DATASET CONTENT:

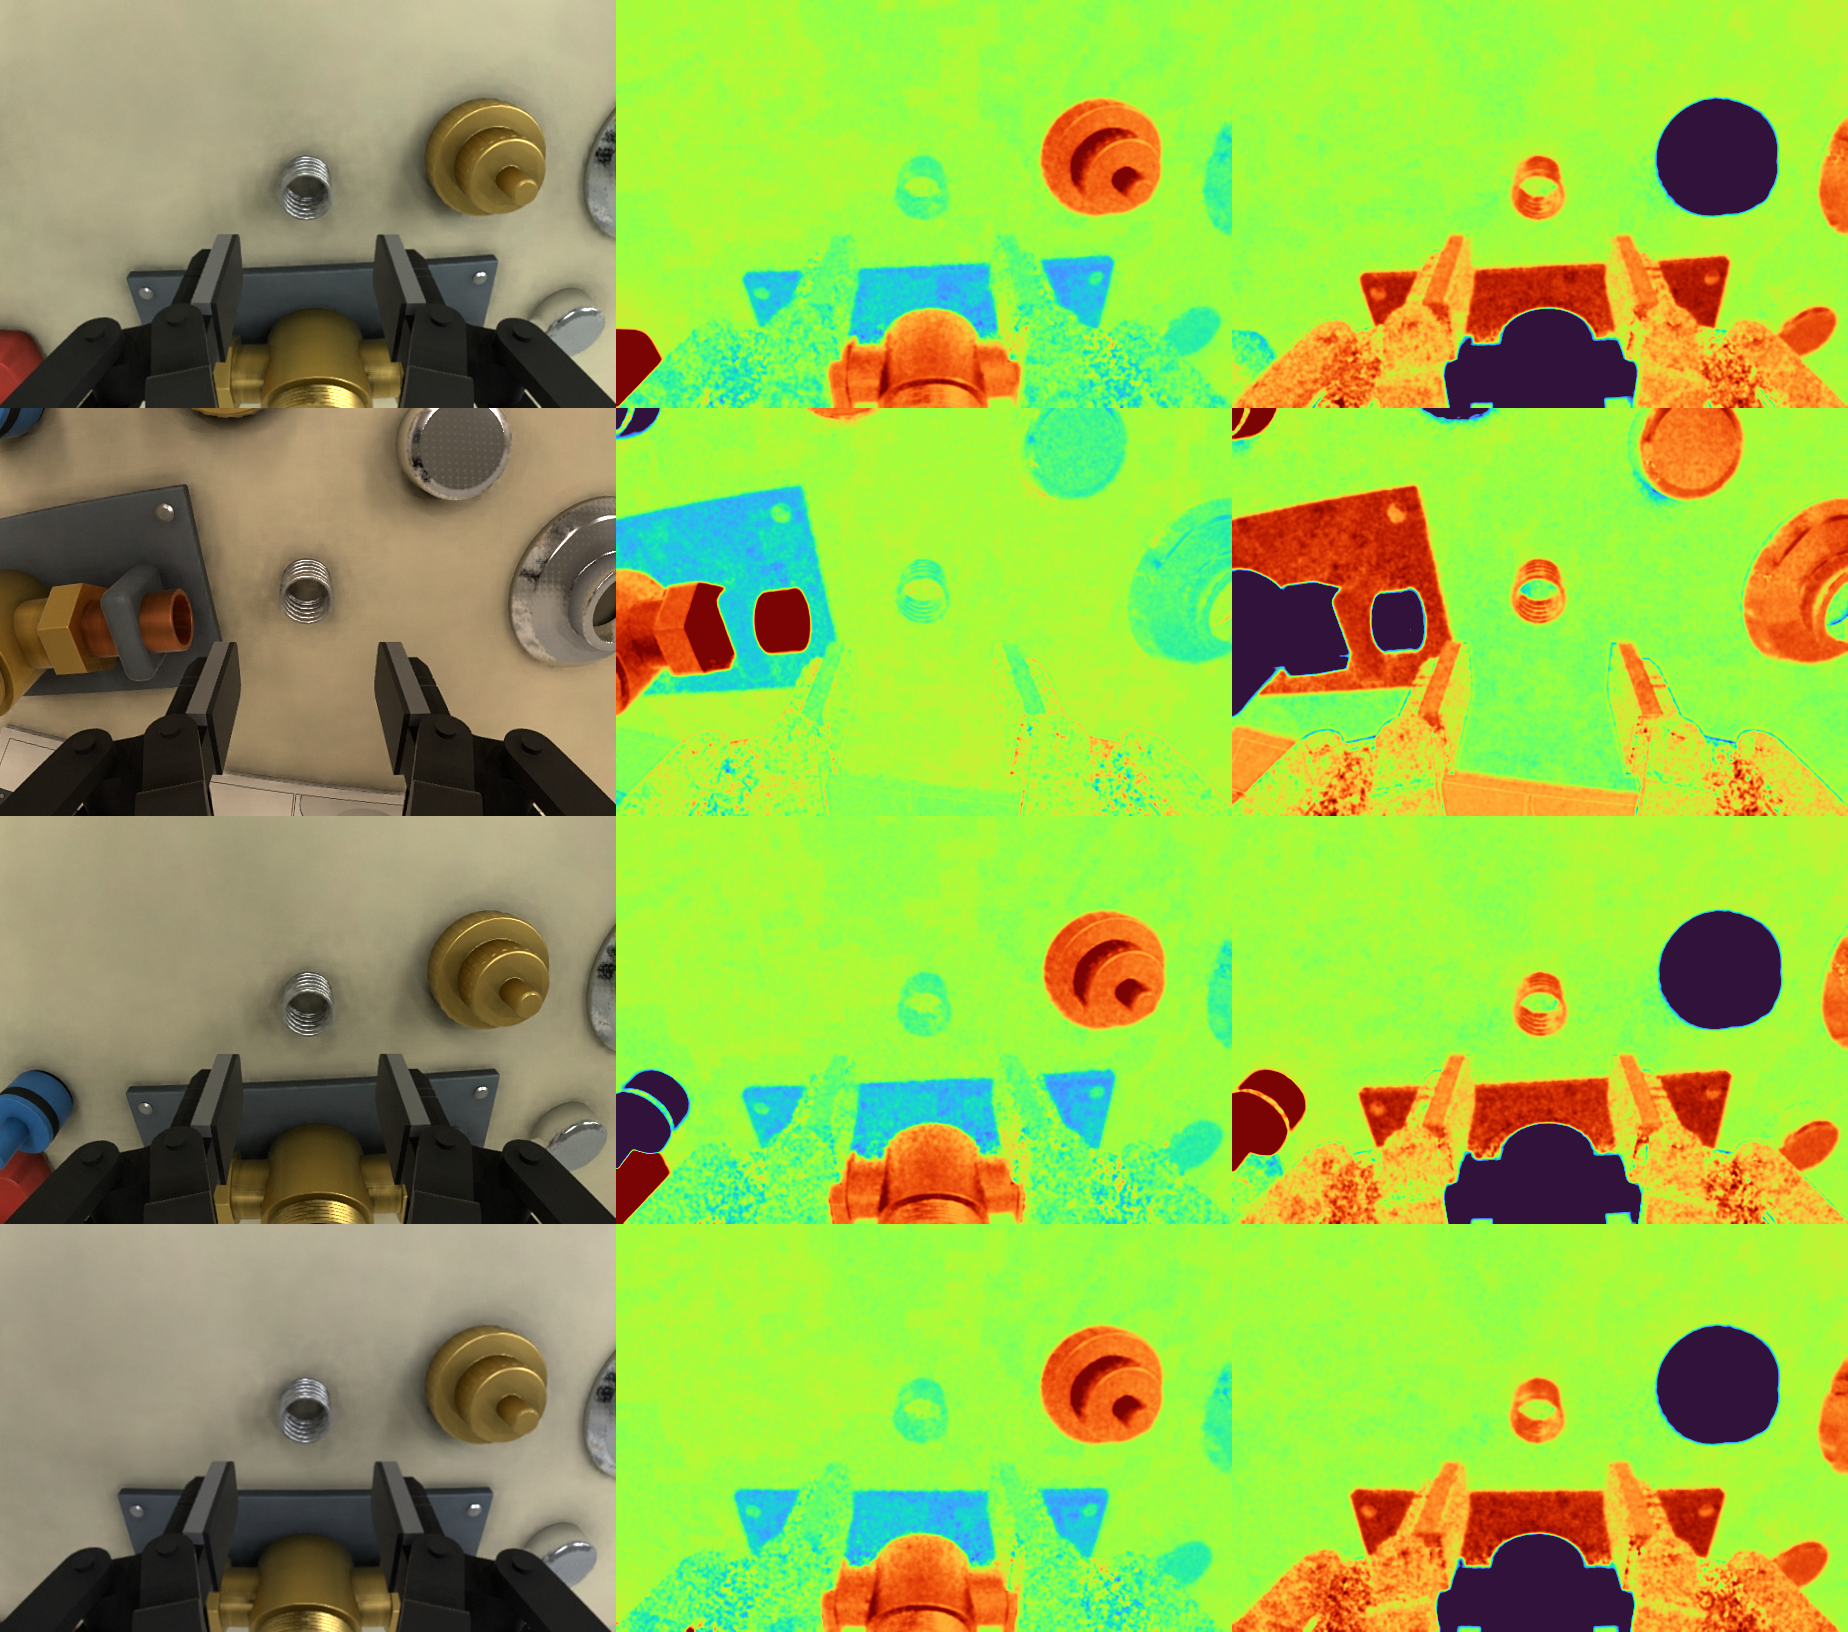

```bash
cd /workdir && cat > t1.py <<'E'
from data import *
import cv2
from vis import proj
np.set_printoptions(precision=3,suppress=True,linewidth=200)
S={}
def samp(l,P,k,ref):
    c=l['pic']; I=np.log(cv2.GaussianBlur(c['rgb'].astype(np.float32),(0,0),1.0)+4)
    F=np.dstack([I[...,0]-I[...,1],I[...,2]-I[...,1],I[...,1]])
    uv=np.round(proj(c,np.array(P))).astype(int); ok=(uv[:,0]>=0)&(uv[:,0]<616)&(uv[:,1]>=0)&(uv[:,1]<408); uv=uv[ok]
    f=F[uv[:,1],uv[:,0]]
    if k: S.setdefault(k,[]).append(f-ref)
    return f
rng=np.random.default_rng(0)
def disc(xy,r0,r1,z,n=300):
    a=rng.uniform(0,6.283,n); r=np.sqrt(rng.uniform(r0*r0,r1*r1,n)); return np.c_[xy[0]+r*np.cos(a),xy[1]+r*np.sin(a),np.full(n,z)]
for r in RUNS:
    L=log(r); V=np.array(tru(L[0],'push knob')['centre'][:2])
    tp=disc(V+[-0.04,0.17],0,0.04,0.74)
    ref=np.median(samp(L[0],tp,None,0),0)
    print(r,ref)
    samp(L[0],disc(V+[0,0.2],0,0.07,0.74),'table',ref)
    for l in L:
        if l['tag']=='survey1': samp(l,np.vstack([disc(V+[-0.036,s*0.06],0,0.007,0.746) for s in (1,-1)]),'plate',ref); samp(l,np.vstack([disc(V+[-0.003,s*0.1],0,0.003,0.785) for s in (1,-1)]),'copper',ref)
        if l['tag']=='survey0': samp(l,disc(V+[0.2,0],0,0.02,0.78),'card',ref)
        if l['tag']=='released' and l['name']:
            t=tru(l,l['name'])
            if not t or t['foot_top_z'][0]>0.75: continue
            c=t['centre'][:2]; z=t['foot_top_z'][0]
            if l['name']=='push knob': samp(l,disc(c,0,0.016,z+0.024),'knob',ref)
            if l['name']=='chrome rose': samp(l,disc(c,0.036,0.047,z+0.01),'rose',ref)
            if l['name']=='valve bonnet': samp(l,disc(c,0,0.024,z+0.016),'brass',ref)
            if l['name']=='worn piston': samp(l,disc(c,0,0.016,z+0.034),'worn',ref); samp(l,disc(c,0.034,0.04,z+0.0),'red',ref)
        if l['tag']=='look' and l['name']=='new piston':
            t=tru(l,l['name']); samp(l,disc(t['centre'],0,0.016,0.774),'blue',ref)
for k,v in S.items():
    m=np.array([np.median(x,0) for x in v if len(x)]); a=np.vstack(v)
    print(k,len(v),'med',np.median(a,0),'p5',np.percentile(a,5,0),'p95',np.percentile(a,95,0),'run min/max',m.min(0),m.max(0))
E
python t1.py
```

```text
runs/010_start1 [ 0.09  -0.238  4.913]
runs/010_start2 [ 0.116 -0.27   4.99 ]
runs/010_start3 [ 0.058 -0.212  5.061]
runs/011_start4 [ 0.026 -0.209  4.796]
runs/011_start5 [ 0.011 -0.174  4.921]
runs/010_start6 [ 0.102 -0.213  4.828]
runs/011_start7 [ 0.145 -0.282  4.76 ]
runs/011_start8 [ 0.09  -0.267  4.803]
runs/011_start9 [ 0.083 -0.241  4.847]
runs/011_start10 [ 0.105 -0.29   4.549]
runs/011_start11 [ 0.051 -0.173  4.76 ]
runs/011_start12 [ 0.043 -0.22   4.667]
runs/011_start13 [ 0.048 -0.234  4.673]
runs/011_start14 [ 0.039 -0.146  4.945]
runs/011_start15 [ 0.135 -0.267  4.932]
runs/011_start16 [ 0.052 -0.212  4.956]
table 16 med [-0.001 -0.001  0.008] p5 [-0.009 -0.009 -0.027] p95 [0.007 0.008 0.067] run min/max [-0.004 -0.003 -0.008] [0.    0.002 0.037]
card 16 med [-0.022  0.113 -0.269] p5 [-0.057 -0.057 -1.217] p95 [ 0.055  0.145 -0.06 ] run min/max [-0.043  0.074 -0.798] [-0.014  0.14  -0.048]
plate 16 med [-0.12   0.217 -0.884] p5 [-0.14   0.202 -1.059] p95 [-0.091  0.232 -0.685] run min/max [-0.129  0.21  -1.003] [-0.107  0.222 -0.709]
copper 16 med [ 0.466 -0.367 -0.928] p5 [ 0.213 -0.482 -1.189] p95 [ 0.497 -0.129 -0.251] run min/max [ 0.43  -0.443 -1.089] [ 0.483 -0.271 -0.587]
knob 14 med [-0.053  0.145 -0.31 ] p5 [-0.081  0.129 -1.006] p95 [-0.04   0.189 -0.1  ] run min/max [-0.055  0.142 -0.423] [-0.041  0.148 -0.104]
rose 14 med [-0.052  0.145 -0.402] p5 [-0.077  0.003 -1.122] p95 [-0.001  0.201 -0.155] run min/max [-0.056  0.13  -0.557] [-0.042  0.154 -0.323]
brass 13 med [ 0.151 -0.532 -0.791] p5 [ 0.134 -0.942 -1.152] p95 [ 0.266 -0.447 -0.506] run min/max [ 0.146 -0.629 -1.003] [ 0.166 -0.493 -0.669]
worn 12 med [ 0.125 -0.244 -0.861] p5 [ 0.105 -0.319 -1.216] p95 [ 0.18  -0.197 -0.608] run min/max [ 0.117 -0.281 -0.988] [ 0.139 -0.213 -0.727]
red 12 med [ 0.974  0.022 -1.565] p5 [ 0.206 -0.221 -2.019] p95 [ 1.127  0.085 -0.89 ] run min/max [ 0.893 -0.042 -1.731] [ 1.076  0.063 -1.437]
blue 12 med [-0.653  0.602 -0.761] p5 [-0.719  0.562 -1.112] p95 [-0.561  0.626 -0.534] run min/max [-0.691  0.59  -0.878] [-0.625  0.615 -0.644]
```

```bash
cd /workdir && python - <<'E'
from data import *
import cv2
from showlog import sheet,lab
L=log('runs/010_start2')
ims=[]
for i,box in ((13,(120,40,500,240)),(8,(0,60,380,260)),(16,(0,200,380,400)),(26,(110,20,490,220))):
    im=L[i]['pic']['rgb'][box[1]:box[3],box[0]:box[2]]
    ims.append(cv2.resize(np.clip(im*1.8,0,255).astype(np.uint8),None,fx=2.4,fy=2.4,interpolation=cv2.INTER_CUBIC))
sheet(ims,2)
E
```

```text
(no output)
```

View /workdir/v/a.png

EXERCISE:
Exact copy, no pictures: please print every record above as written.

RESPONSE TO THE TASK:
```bash
cd /workdir && cat > t1.py <<'E'
from data import *
import cv2
from vis import proj
np.set_printoptions(precision=3,suppress=True,linewidth=200)
S={}
def samp(l,P,k,ref):
    c=l['pic']; I=np.log(cv2.GaussianBlur(c['rgb'].astype(np.float32),(0,0),1.0)+4)
    F=np.dstack([I[...,0]-I[...,1],I[...,2]-I[...,1],I[...,1]])
    uv=np.round(proj(c,np.array(P))).astype(int); ok=(uv[:,0]>=0)&(uv[:,0]<616)&(uv[:,1]>=0)&(uv[:,1]<408); uv=uv[ok]
    f=F[uv[:,1],uv[:,0]]
    if k: S.setdefault(k,[]).append(f-ref)
    return f
rng=np.random.default_rng(0)
def disc(xy,r0,r1,z,n=300):
    a=rng.uniform(0,6.283,n); r=np.sqrt(rng.uniform(r0*r0,r1*r1,n)); return np.c_[xy[0]+r*np.cos(a),xy[1]+r*np.sin(a),np.full(n,z)]
for r in RUNS:
    L=log(r); V=np.array(tru(L[0],'push knob')['centre'][:2])
    tp=disc(V+[-0.04,0.17],0,0.04,0.74)
    ref=np.median(samp(L[0],tp,None,0),0)
    print(r,ref)
    samp(L[0],disc(V+[0,0.2],0,0.07,0.74),'table',ref)
    for l in L:
        if l['tag']=='survey1': samp(l,np.vstack([disc(V+[-0.036,s*0.06],0,0.007,0.746) for s in (1,-1)]),'plate',ref); samp(l,np.vstack([disc(V+[-0.003,s*0.1],0,0.003,0.785) for s in (1,-1)]),'copper',ref)
        if l['tag']=='survey0': samp(l,disc(V+[0.2,0],0,0.02,0.78),'card',ref)
        if l['tag']=='released' and l['name']:
            t=tru(l,l['name'])
            if not t or t['foot_top_z'][0]>0.75: continue
            c=t['centre'][:2]; z=t['foot_top_z'][0]
            if l['name']=='push knob': samp(l,disc(c,0,0.016,z+0.024),'knob',ref)
            if l['name']=='chrome rose': samp(l,disc(c,0.036,0.047,z+0.01),'rose',ref)
            if l['name']=='valve bonnet': samp(l,disc(c,0,0.024,z+0.016),'brass',ref)
            if l['name']=='worn piston': samp(l,disc(c,0,0.016,z+0.034),'worn',ref); samp(l,disc(c,0.034,0.04,z+0.0),'red',ref)
        if l['tag']=='look' and l['name']=='new piston':
            t=tru(l,l['name']); samp(l,disc(t['centre'],0,0.016,0.774),'blue',ref)
for k,v in S.items():
    m=np.array([np.median(x,0) for x in v if len(x)]); a=np.vstack(v)
    print(k,len(v),'med',np.median(a,0),'p5',np.percentile(a,5,0),'p95',np.percentile(a,95,0),'run min/max',m.min(0),m.max(0))
E
python t1.py
```

```text
runs/010_start1 [ 0.09  -0.238  4.913]
runs/010_start2 [ 0.116 -0.27   4.99 ]
runs/010_start3 [ 0.058 -0.212  5.061]
runs/011_start4 [ 0.026 -0.209  4.796]
runs/011_start5 [ 0.011 -0.174  4.921]
runs/010_start6 [ 0.102 -0.213  4.828]
runs/011_start7 [ 0.145 -0.282  4.76 ]
runs/011_start8 [ 0.09  -0.267  4.803]
runs/011_start9 [ 0.083 -0.241  4.847]
runs/011_start10 [ 0.105 -0.29   4.549]
runs/011_start11 [ 0.051 -0.173  4.76 ]
runs/011_start12 [ 0.043 -0.22   4.667]
runs/011_start13 [ 0.048 -0.234  4.673]
runs/011_start14 [ 0.039 -0.146  4.945]
runs/011_start15 [ 0.135 -0.267  4.932]
runs/011_start16 [ 0.052 -0.212  4.956]
table 16 med [-0.001 -0.001  0.008] p5 [-0.009 -0.009 -0.027] p95 [0.007 0.008 0.067] run min/max [-0.004 -0.003 -0.008] [0.    0.002 0.037]
card 16 med [-0.022  0.113 -0.269] p5 [-0.057 -0.057 -1.217] p95 [ 0.055  0.145 -0.06 ] run min/max [-0.043  0.074 -0.798] [-0.014  0.14  -0.048]
plate 16 med [-0.12   0.217 -0.884] p5 [-0.14   0.202 -1.059] p95 [-0.091  0.232 -0.685] run min/max [-0.129  0.21  -1.003] [-0.107  0.222 -0.709]
copper 16 med [ 0.466 -0.367 -0.928] p5 [ 0.213 -0.482 -1.189] p95 [ 0.497 -0.129 -0.251] run min/max [ 0.43  -0.443 -1.089] [ 0.483 -0.271 -0.587]
knob 14 med [-0.053  0.145 -0.31 ] p5 [-0.081  0.129 -1.006] p95 [-0.04   0.189 -0.1  ] run min/max [-0.055  0.142 -0.423] [-0.041  0.148 -0.104]
rose 14 med [-0.052  0.145 -0.402] p5 [-0.077  0.003 -1.122] p95 [-0.001  0.201 -0.155] run min/max [-0.056  0.13  -0.557] [-0.042  0.154 -0.323]
brass 13 med [ 0.151 -0.532 -0.791] p5 [ 0.134 -0.942 -1.152] p95 [ 0.266 -0.447 -0.506] run min/max [ 0.146 -0.629 -1.003] [ 0.166 -0.493 -0.669]
worn 12 med [ 0.125 -0.244 -0.861] p5 [ 0.105 -0.319 -1.216] p95 [ 0.18  -0.197 -0.608] run min/max [ 0.117 -0.281 -0.988] [ 0.139 -0.213 -0.727]
red 12 med [ 0.974  0.022 -1.565] p5 [ 0.206 -0.221 -2.019] p95 [ 1.127  0.085 -0.89 ] run min/max [ 0.893 -0.042 -1.731] [ 1.076  0.063 -1.437]
blue 12 med [-0.653  0.602 -0.761] p5 [-0.719  0.562 -1.112] p95 [-0.561  0.626 -0.534] run min/max [-0.691  0.59  -0.878] [-0.625  0.615 -0.644]
```

```bash
cd /workdir && python - <<'E'
from data import *
import cv2
from showlog import sheet,lab
L=log('runs/010_start2')
ims=[]
for i,box in ((13,(120,40,500,240)),(8,(0,60,380,260)),(16,(0,200,380,400)),(26,(110,20,490,220))):
    im=L[i]['pic']['rgb'][box[1]:box[3],box[0]:box[2]]
    ims.append(cv2.resize(np.clip(im*1.8,0,255).astype(np.uint8),None,fx=2.4,fy=2.4,interpolation=cv2.INTER_CUBIC))
sheet(ims,2)
E
```

```text
(no output)
```

View /workdir/v/a.png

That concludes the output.